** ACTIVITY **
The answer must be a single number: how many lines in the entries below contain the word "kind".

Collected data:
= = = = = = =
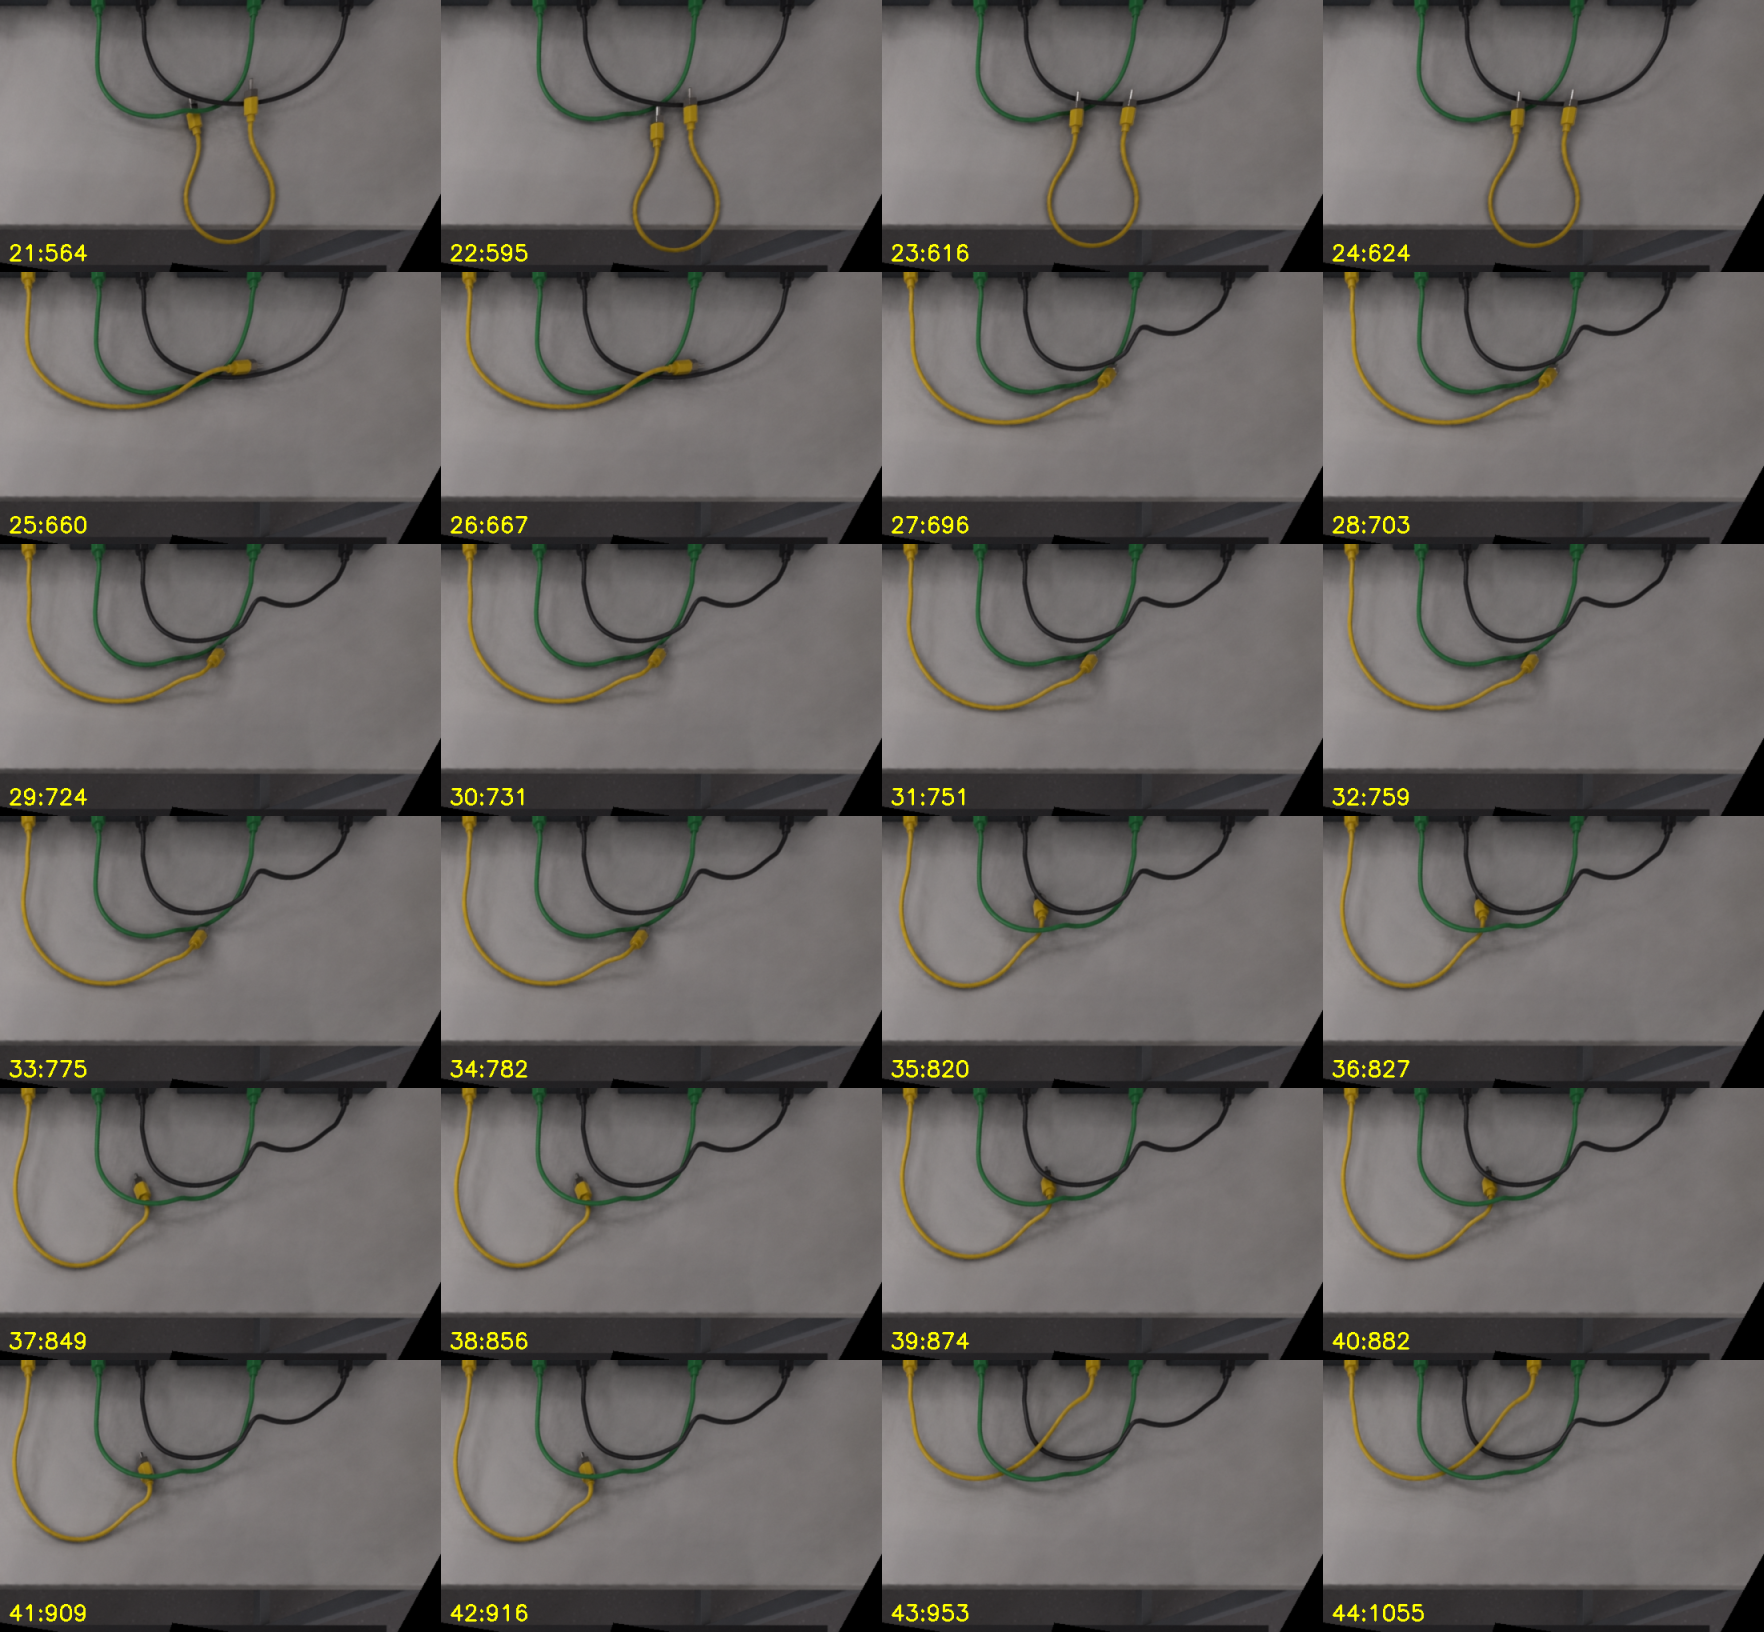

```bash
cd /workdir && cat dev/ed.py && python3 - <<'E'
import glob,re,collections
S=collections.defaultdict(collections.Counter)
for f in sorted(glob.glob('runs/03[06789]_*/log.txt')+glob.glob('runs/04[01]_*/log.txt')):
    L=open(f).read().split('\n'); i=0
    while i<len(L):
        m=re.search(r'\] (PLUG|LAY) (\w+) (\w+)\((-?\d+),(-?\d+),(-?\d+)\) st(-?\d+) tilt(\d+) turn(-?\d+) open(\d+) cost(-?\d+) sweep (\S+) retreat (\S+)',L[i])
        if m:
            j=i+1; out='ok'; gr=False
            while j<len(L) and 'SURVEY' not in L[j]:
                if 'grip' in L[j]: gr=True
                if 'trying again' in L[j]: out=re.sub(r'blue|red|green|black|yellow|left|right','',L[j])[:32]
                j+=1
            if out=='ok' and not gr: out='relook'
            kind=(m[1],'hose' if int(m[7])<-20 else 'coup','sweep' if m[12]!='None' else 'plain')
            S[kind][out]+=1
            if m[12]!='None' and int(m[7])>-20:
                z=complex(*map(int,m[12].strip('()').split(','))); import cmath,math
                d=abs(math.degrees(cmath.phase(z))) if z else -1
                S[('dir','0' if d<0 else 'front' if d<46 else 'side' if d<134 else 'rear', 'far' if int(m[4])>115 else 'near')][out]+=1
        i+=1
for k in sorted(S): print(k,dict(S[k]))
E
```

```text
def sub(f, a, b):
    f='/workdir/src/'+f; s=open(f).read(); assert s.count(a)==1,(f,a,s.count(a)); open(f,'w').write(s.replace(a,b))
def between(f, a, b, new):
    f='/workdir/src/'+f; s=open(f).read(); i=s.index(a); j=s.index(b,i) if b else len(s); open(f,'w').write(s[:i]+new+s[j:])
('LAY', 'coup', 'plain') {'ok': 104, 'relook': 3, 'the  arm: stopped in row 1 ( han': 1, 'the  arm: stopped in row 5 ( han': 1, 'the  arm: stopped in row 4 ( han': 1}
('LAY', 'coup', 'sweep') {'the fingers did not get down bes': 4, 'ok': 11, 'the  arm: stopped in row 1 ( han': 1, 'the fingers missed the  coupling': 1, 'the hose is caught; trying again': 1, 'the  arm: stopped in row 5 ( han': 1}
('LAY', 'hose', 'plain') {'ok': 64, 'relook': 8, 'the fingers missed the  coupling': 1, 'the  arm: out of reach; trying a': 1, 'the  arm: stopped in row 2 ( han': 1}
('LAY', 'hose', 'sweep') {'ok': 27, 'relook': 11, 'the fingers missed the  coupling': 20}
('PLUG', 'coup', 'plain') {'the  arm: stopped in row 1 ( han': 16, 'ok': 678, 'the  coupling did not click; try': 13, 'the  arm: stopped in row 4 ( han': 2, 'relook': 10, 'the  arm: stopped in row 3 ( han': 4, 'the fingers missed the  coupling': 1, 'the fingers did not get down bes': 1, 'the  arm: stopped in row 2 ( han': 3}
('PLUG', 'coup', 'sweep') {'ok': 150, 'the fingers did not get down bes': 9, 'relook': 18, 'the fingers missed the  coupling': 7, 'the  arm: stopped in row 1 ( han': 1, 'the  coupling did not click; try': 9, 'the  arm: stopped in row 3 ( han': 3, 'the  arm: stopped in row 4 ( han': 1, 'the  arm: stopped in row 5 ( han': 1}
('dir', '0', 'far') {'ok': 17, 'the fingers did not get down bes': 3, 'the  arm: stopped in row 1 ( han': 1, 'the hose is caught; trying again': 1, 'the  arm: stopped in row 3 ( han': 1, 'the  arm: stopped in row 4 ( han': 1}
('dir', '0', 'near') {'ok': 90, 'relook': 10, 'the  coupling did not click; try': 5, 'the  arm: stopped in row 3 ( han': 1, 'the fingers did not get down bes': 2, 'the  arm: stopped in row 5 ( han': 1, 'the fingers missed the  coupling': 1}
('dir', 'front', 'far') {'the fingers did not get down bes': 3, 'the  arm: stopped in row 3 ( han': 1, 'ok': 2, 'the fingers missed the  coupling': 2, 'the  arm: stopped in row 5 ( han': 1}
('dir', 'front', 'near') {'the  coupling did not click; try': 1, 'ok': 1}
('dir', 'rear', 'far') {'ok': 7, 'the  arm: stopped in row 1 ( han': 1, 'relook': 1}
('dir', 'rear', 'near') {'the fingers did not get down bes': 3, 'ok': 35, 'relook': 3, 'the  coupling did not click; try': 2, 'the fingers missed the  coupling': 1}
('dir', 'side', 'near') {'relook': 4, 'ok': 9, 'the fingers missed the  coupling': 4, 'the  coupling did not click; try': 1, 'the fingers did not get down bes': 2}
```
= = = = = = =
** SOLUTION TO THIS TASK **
2